So, when the tech said, “I can’t imagine ever finding a mechanically cleaner 996 with this mileage,” my knees almost buckled. I bought this car from a dear friend who maintained it to an exacting degree, but I expected my 5000 miles of driving and a year in the shadows to have unraveled all his good work.

I’ve put 78 miles on the 996 since it came back from the shop two weeks ago. It runs great. It runs like it was never parked in the first place. There are no electrical issues, no sagging body panels, no rust, no leaks. No smoke on startup, and no suspect sounds. The overrev counter was unremarkable, the camshaft deviation is essentially nil. My god, I lucked out.

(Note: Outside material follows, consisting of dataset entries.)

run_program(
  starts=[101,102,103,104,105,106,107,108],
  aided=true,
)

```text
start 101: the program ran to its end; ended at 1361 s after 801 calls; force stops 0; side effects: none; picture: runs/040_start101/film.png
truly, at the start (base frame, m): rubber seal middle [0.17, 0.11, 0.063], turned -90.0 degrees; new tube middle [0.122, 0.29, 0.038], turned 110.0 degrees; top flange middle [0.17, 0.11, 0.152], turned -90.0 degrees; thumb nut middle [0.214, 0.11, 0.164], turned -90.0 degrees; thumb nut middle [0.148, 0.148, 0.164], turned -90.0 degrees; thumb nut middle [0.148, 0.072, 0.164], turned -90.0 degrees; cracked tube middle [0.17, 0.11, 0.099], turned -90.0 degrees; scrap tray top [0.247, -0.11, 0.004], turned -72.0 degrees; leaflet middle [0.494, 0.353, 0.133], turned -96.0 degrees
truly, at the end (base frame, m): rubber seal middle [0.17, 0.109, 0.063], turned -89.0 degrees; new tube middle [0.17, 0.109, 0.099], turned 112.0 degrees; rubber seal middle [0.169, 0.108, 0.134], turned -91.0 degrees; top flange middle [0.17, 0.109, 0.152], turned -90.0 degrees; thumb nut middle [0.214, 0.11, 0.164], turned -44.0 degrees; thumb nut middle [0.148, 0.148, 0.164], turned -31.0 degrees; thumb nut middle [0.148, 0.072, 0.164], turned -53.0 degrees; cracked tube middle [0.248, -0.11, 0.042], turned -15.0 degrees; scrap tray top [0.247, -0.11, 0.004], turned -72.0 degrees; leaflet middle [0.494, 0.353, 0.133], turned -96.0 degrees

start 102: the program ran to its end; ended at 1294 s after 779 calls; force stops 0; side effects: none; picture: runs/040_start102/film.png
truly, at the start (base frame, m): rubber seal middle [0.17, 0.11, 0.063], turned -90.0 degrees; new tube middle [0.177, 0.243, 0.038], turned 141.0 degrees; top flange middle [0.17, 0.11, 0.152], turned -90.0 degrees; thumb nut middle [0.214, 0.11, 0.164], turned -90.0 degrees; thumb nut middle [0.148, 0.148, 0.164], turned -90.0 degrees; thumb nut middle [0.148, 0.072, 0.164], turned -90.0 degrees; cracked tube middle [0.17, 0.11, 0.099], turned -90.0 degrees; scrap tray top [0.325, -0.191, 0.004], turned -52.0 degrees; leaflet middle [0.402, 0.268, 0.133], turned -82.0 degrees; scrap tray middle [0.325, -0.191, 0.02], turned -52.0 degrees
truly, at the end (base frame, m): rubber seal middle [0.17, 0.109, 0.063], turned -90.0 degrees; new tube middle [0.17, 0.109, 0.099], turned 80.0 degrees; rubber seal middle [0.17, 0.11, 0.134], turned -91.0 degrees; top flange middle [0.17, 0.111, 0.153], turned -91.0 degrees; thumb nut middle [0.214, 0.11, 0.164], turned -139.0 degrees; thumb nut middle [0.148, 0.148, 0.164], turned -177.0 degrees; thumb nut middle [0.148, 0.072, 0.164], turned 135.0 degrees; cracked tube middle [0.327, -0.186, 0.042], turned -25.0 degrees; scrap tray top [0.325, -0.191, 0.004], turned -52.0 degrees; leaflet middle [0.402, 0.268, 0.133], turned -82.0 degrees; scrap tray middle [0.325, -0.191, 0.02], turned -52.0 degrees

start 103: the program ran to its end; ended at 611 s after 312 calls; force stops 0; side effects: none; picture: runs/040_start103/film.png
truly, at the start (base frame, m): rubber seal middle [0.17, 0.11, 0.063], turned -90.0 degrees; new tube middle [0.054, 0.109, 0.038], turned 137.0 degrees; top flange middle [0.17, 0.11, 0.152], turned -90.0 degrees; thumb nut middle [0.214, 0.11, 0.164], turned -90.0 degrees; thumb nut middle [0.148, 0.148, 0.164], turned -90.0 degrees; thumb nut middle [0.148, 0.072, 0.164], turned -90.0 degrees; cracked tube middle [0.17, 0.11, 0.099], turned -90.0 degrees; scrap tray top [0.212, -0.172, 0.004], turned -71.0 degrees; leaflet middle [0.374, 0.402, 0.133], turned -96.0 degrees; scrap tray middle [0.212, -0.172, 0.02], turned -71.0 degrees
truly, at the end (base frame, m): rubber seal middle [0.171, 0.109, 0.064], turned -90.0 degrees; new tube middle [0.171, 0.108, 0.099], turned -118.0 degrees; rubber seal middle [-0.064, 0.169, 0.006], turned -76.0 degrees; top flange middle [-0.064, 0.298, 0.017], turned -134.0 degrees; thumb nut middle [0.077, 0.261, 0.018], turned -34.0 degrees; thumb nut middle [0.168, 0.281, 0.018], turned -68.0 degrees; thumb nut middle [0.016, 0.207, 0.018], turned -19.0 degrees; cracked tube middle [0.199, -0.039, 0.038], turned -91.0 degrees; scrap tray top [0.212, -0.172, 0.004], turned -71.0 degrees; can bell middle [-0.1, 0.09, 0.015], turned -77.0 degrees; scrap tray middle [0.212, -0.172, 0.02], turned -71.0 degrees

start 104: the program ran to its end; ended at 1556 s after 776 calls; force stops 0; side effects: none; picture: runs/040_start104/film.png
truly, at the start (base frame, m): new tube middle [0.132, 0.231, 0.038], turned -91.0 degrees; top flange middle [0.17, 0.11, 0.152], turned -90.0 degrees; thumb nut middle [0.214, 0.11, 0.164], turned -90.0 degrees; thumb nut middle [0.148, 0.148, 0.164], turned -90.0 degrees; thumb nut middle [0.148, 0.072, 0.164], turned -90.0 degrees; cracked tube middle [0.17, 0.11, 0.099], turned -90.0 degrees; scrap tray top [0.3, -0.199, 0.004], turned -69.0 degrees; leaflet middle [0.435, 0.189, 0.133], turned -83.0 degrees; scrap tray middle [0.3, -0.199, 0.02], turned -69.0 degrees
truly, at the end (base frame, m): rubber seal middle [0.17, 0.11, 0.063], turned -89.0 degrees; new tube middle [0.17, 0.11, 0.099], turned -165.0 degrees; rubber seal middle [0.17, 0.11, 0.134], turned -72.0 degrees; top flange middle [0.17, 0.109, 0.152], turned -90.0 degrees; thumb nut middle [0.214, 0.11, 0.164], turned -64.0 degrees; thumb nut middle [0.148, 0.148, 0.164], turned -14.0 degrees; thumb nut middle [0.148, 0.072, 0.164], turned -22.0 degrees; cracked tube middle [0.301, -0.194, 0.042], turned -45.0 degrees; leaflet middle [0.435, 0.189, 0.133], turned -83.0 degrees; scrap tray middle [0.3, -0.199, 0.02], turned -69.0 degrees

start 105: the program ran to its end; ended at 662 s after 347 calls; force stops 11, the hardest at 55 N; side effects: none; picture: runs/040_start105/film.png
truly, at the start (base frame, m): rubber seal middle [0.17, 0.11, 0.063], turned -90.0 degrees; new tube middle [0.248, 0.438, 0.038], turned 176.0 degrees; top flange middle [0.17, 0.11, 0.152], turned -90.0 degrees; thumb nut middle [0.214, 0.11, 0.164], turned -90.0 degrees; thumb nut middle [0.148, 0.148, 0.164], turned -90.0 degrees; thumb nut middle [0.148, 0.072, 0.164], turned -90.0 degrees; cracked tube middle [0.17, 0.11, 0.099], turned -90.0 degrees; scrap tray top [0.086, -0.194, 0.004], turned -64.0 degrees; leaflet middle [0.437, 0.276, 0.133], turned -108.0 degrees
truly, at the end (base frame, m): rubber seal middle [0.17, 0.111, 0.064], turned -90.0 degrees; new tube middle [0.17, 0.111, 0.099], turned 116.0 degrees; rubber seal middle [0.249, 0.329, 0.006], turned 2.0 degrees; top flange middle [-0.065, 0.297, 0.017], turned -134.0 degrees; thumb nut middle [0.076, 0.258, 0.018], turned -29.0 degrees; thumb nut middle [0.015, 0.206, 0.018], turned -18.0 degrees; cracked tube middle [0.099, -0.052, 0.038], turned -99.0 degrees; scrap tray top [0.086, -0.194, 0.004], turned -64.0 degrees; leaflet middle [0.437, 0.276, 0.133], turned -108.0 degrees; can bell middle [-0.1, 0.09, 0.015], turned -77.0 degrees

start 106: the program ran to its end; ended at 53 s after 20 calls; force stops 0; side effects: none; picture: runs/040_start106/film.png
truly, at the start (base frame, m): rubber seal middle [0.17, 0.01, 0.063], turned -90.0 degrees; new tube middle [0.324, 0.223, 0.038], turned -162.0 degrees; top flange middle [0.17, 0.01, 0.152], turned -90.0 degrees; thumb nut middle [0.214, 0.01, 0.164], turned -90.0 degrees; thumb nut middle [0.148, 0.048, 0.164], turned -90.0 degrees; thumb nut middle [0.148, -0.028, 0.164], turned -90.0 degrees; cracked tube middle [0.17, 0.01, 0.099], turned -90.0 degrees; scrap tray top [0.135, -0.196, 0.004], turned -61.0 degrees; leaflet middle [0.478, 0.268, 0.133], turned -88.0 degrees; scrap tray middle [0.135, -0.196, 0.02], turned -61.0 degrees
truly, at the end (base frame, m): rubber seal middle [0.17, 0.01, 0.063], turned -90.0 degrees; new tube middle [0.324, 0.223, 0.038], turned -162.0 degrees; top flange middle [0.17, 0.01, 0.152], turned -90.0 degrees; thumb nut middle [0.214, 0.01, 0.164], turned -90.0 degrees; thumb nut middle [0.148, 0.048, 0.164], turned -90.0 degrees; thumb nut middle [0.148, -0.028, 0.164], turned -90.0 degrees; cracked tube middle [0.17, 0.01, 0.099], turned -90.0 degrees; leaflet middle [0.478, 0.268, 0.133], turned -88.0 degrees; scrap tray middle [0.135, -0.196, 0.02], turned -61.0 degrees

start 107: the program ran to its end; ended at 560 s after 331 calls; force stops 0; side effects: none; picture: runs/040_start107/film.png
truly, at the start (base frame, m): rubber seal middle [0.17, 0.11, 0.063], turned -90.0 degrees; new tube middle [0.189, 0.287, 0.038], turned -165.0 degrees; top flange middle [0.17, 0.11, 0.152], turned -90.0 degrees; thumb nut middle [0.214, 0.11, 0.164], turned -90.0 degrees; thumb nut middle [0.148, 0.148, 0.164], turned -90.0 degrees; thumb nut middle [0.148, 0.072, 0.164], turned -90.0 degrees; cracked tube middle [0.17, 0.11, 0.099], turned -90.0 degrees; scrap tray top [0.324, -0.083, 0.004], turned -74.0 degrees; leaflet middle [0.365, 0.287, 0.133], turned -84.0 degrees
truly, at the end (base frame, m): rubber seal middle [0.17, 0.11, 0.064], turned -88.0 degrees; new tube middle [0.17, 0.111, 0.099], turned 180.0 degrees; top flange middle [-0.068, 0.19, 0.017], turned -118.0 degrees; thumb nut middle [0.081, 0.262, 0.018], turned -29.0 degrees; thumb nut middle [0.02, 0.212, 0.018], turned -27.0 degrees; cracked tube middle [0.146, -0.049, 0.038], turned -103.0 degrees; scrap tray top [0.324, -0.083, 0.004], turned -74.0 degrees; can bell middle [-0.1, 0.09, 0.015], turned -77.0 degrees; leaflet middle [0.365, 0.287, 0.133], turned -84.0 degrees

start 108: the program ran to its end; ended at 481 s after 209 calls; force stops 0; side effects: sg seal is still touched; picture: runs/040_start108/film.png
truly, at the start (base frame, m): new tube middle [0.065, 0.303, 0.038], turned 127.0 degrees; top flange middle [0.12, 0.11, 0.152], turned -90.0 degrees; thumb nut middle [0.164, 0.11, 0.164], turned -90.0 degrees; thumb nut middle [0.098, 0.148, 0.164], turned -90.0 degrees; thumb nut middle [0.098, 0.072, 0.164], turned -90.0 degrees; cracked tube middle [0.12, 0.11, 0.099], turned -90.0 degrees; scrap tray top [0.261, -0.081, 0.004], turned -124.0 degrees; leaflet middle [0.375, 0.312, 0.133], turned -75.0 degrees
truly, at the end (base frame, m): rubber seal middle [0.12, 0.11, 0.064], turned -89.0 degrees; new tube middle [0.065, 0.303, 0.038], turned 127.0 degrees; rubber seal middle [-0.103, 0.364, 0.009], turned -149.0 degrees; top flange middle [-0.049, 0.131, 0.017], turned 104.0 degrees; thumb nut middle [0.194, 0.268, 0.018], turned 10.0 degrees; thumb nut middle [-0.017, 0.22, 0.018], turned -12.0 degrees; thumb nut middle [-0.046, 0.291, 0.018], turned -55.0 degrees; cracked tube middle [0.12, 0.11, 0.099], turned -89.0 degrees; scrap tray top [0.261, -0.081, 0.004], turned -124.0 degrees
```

Porsche 996 Conner Golden driver portrait
A different (more powerful) 996 Matt Tierney

Never again. You hear me? Never. Again. With less travel and other cars distracting me, this wonderful car is going to see substantially more seat time than it did before. There are things I’d like to fix, including the old wrap—long story—and shifting the aesthetics from faux-GT3 to that of a 996 GTS from an alternate timeline. But that can wait.

Maybe this is your notice to yank off that car cover. Drop your ride down from those jackstands, and take it off the tender. There’s very little that can’t be fixed, and you never know—it could be a whole lot less catastrophic than you expected.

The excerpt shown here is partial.